Paragraph 1(a) of the Bill of Rights does not suggest that any
distinction should be made in that regard.
[93]
It is a
well-recognized principle that ignorance of the law is no excuse. A person is
presumed to know the law and is bound by the law. (See, in a citizenship
context, McNeil v. Canada (Secretary of State), [2000] F.C.J. No. 1477
(T.D.); see, more generally, R. v. Molis, [1980] 2 S.C.R. 356 at p.
363.)
[94]
In the
same vein, this Court has recently held that there is no basis in law for
imposing a positive duty on government officials to forewarn persons that they
might be impacted by pending legislation. (See dela Fuente v. Canada (Minister of Citizenship and
Immigration) (F.C.A.),
at [2007] 1 F.C.R. 387 at paragraph 20.)
[95]
In this
regard, the decision of this Court in Veleta v. Canada (Minister of Citizenship and
Immigration),
2006 FCA 138, does not support a determination that as a matter of principle
there is a notice requirement in citizenship cases. The notice requirement, in
that case, resulted largely from the fact that the determination of the Court
had a direct effect on the citizenship status of third parties. Furthermore,
the citizenship of one of the third parties had already been recognized and
that third party had a reasonable legitimate expectation that he would receive
some form of notice from the Minister that his citizenship status had changed.
[96]
Requiring
additional notice of particular provisions in an Act would create obvious
practical problems. With respect to the 1947 Act, it is unclear how the
government, in practice, could have notified the persons potentially affected
by the loss provisions, many of whom would have been outside of Canada and the existence, identity
and place of residence of whom were unknown. Requiring additional notice would
also create a situation where laws of general application would not, in fact,
apply equally to all persons since their application would depend on whether
the persons had proper notice.
[97]
The loss provisions
are contained in the 1947 Act, which was debated in Parliament and published.

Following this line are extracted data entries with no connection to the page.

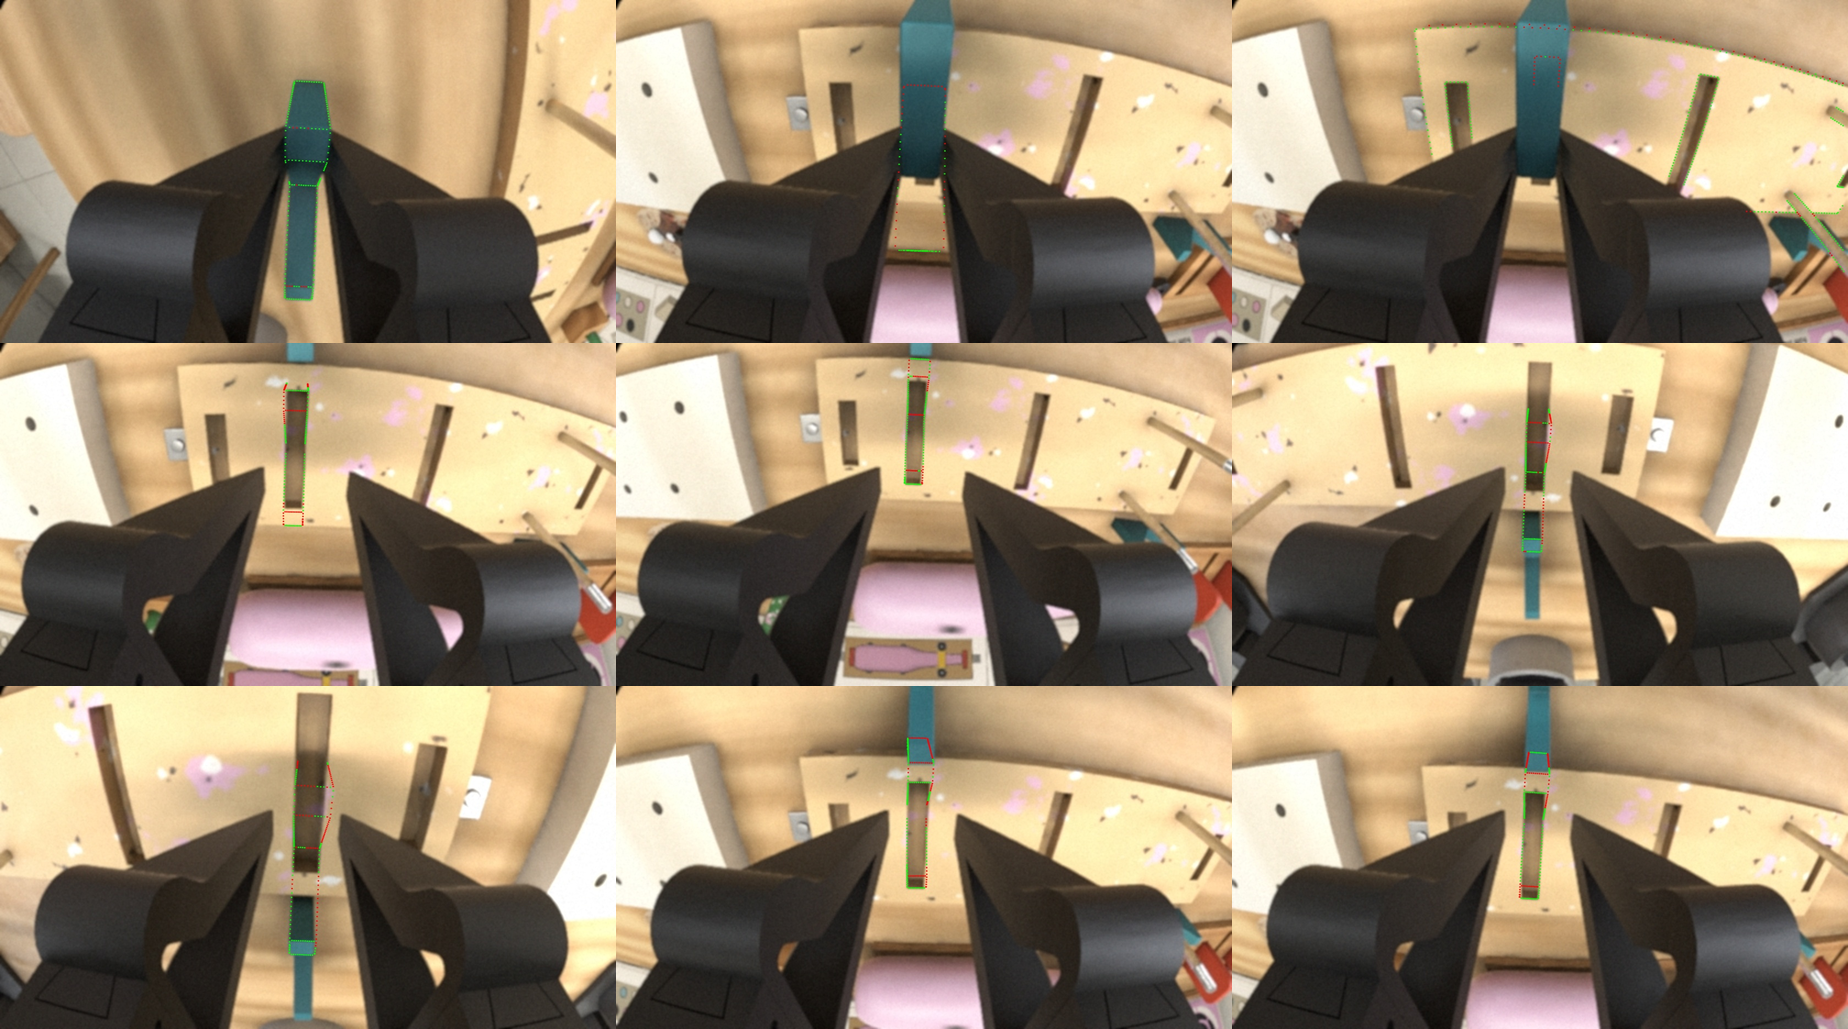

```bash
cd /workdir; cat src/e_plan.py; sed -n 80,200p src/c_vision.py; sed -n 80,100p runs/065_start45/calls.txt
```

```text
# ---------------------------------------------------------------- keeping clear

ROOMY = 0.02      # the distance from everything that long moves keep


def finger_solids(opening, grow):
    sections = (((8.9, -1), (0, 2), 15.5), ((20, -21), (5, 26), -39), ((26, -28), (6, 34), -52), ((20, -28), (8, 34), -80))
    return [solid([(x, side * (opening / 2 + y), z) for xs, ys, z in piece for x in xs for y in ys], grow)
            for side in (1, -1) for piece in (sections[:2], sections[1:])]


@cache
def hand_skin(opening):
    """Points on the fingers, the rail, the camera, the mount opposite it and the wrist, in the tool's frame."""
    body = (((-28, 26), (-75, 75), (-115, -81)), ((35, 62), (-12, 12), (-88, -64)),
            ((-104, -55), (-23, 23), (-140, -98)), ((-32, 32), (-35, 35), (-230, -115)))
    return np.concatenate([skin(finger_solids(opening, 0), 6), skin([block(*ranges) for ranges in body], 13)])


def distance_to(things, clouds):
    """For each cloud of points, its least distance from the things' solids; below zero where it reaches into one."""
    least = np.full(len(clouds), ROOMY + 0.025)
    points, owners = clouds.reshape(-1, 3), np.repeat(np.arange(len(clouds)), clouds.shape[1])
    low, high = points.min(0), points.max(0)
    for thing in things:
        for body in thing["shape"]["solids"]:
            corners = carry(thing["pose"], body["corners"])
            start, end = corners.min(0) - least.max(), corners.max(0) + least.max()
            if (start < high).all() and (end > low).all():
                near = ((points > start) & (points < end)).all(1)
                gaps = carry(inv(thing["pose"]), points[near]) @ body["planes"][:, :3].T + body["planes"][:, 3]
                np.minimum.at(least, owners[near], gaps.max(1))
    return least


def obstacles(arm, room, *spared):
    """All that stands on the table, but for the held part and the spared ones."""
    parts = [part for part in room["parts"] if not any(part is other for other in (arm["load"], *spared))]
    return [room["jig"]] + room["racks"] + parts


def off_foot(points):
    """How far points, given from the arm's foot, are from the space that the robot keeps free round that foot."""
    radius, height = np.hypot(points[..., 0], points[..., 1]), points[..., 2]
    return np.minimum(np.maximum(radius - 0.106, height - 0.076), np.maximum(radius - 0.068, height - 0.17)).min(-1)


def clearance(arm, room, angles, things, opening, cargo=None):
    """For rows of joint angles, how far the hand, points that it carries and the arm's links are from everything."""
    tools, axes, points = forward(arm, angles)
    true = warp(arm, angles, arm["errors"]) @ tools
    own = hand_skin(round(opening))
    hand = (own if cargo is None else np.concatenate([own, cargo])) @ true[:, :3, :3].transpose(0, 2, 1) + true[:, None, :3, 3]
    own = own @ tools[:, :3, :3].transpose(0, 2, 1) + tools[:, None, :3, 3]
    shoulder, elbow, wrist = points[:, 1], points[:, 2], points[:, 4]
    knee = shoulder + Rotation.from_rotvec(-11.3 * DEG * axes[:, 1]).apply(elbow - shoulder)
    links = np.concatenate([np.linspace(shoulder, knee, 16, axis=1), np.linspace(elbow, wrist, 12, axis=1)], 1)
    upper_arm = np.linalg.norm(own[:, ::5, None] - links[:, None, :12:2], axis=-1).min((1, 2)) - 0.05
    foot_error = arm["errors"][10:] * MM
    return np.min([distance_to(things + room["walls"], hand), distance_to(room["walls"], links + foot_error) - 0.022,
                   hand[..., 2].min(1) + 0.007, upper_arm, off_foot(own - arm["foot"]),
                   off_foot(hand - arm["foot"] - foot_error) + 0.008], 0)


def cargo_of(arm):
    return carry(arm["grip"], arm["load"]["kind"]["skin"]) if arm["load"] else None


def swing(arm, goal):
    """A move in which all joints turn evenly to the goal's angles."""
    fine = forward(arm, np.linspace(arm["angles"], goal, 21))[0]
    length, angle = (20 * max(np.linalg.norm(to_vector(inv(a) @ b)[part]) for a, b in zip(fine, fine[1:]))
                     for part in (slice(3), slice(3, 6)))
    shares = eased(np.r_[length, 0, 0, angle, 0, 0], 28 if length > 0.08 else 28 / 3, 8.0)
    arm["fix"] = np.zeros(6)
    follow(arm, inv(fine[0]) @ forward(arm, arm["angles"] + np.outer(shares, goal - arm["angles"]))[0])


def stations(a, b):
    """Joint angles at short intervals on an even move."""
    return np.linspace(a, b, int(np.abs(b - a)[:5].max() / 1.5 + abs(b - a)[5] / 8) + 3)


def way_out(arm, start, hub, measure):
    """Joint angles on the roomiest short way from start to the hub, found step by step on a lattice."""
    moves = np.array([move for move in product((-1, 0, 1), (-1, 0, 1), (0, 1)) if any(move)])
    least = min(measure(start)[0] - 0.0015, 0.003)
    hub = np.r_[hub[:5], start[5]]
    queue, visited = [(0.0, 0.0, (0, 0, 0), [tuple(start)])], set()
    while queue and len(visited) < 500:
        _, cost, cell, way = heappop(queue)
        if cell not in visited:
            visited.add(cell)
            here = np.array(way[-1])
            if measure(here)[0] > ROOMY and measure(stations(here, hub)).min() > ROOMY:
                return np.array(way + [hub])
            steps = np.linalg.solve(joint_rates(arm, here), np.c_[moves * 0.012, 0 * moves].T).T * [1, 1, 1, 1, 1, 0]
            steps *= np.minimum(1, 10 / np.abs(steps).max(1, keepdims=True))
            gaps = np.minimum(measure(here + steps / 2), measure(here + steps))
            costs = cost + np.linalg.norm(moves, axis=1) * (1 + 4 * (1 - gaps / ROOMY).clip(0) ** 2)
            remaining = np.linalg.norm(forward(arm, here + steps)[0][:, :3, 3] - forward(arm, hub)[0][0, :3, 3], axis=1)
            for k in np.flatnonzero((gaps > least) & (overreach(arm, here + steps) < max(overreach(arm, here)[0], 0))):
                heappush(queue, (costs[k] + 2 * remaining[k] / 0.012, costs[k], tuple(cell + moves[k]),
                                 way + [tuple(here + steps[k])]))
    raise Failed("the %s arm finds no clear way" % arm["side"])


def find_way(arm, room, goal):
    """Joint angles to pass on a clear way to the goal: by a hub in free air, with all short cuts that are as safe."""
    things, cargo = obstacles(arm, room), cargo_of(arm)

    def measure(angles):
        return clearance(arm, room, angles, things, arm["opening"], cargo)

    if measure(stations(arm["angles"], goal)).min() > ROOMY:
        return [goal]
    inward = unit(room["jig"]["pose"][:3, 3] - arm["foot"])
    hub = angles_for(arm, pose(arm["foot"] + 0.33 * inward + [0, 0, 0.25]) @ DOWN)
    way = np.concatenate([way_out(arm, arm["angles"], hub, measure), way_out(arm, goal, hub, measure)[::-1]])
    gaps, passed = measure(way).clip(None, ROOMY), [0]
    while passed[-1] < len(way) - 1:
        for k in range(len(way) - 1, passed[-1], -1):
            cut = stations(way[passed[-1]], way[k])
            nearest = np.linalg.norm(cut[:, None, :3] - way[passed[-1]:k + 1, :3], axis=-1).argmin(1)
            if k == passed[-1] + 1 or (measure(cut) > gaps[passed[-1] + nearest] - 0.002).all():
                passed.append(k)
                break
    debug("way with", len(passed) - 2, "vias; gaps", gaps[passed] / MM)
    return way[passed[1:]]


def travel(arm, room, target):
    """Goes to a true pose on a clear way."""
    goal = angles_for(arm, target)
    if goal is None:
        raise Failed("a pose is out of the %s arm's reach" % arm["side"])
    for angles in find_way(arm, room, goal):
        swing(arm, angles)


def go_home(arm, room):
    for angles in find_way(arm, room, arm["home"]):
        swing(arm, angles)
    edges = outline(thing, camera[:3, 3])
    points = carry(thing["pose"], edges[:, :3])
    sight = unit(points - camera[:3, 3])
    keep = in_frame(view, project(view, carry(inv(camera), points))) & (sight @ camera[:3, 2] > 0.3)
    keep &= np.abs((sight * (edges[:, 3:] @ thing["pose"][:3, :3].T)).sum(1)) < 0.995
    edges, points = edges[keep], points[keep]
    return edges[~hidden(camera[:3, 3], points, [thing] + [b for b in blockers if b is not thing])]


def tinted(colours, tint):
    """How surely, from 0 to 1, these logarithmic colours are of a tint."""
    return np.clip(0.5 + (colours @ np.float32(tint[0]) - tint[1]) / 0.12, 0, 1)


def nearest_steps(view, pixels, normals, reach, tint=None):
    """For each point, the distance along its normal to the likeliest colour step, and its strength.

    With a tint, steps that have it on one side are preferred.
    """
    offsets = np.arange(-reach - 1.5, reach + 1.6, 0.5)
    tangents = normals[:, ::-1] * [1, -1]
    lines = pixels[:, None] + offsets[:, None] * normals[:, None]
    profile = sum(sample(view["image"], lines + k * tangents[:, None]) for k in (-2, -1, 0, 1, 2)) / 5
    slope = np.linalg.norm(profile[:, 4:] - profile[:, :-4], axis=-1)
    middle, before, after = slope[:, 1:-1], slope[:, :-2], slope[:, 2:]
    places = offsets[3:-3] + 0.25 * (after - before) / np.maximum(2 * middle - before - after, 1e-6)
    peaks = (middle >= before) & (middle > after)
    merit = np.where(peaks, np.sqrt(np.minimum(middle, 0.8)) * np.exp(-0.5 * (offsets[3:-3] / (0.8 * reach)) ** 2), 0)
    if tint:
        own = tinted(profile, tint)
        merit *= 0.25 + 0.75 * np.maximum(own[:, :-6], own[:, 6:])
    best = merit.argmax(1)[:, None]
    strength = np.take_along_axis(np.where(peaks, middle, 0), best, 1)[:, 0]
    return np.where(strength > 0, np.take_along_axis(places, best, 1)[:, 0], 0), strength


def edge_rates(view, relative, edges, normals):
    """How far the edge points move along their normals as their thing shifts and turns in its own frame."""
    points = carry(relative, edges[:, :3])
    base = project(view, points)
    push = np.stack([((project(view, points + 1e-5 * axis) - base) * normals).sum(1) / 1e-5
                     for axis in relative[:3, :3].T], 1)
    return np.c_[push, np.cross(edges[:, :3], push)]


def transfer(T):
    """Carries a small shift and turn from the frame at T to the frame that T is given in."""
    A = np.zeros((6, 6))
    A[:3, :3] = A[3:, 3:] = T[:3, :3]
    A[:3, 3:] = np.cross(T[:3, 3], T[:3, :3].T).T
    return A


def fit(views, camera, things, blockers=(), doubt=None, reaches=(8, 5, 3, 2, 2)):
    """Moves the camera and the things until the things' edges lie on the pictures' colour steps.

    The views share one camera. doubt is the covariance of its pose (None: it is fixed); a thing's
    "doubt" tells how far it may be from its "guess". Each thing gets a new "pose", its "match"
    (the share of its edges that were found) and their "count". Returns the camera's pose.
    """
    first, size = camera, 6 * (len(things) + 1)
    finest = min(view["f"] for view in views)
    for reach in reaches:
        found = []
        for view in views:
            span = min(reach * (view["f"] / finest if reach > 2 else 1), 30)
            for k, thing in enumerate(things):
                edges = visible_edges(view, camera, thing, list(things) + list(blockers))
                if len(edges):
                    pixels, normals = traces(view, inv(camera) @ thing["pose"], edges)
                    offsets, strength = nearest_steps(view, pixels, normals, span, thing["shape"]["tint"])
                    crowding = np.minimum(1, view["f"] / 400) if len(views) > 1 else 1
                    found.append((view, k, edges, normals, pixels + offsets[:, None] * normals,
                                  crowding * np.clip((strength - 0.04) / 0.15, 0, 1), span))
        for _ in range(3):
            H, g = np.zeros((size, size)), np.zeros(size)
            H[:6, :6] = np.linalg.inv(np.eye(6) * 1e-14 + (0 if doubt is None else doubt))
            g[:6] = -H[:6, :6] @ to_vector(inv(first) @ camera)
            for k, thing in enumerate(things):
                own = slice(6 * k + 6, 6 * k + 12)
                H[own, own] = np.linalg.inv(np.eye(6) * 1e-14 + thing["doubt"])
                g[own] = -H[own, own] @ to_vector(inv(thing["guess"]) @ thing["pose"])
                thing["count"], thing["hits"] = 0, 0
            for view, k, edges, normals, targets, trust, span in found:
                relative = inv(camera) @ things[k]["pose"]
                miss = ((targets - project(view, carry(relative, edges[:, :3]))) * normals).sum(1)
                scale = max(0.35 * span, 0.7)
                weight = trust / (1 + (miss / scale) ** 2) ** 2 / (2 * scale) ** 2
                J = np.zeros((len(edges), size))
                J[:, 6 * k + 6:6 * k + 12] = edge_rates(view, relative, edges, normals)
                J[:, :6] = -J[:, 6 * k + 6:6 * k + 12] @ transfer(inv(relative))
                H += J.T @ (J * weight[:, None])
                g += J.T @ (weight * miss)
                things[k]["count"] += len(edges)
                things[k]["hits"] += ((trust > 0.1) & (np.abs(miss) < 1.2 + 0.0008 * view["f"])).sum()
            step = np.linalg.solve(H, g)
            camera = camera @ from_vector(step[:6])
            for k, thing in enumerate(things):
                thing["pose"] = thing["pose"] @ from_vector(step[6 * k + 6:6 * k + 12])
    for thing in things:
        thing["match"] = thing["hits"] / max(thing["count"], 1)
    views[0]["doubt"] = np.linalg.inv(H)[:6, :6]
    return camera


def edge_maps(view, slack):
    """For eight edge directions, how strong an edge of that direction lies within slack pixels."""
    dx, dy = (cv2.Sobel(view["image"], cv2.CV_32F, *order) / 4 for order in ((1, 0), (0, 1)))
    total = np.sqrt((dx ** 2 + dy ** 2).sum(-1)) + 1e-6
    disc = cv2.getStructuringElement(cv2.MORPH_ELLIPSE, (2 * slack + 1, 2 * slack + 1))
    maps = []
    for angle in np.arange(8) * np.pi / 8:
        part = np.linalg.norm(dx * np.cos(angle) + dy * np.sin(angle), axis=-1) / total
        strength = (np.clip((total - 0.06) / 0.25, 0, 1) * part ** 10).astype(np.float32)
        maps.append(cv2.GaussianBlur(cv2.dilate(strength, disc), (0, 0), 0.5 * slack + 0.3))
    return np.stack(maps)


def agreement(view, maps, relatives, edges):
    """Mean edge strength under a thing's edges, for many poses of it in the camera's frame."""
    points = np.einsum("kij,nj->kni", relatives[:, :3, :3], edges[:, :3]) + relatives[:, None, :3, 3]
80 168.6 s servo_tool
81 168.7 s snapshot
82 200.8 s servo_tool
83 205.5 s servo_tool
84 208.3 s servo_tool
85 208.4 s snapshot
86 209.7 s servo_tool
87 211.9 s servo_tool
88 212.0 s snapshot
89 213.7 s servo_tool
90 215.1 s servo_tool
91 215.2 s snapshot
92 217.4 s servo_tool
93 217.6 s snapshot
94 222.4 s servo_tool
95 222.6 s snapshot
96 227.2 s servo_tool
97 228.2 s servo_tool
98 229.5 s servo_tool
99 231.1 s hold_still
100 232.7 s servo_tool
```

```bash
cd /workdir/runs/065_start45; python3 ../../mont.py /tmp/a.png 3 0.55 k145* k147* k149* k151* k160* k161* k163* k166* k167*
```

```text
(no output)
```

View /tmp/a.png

The three readings in the Senate and the House of Commons and publication were
proper notice of all of the provisions in the 1947 Act including loss provisions.
The entire 1947 Act became binding on all persons to whom it applied when it
came into force on January 1, 1947. The same applies, of course, to the 1953
amendment.
[98]
Parliament,
in the 1947 Act, gave minor persons born outside of Canada a special opportunity to manifest their
citizenship status within a considerable number of years - 24 to be exact. In
the case of non-natural-born Canadians, Parliament also preserved their
citizenship status, requiring them to reside outside of Canada for 10 consecutive years before
their citizenship status was lost. It is unfortunate that Mr. Taylor was not
aware in due course of these provisions. These are not, however, under the
Canadian parliamentary system, situations that attract the application of the
concept of "due process of law".
III Age discrimination
[99]
The
respondent also challenges paragraphs 3(1)(d) and (e) of the
current Act as being a violation of section 15 of the Charter based on
differential treatment because of his date of birth. These paragraphs read as
follows:
3. (1)
Subject to this Act, a person is a citizen if
…
(d)
the person was a citizen immediately before February 15, 1977; or
(e)
the person was entitled, immediately before February 15, 1977, to become a
citizen under paragraph 5(1)(b) of the former Act.
|
3. (1) Sous
réserve des autres dispositions de la présente loi, a qualité de citoyen
toute personne :
(…)
d) ayant cette qualité au 14 février 1977;
e) habile, au 14 février 1977, à devenir
citoyen aux termes de l’alinéa 5(1)b) de l’ancienne loi.
|
[100]
The
Applications Judge summarized the argument at paragraph 257 of his decision,
where he states that the respondent submits:
[257] … that both
the prior and current legislative citizenship schemes are “discriminatory”. Children
born outside Canada, in wedlock
or out of wedlock, prior and after February 15, 1977, are treated differently
with respect to both the acquisition and the extinguishment of citizenship
status. The differential treatment is currently based on one’s date of birth
(an analogous ground to age) and, in effect, perpetuates former differential
treatment based on the marital status and sex of one’s parents, which are the
key factors to determine whether citizenship is derived from one’s father or
mother. The Applicant submits that such differential treatment reflects a
demeaning and prejudicial view of “illegitimate children” which is
discriminatory and infringes the rights to equality guaranteed by subsection
15(1) of the Charter.
(My emphasis)
[101]
Before proceeding
with a section 15 analysis on an issue as multi-layered as this, it is
important to sift through the submissions to find the heart of the alleged
discrimination. I find that the root source of the discrimination alleged by
the respondent remains the differential treatment based on the marital status
of his parents in paragraph 4(b) of the 1947 Canadian Citizenship Act.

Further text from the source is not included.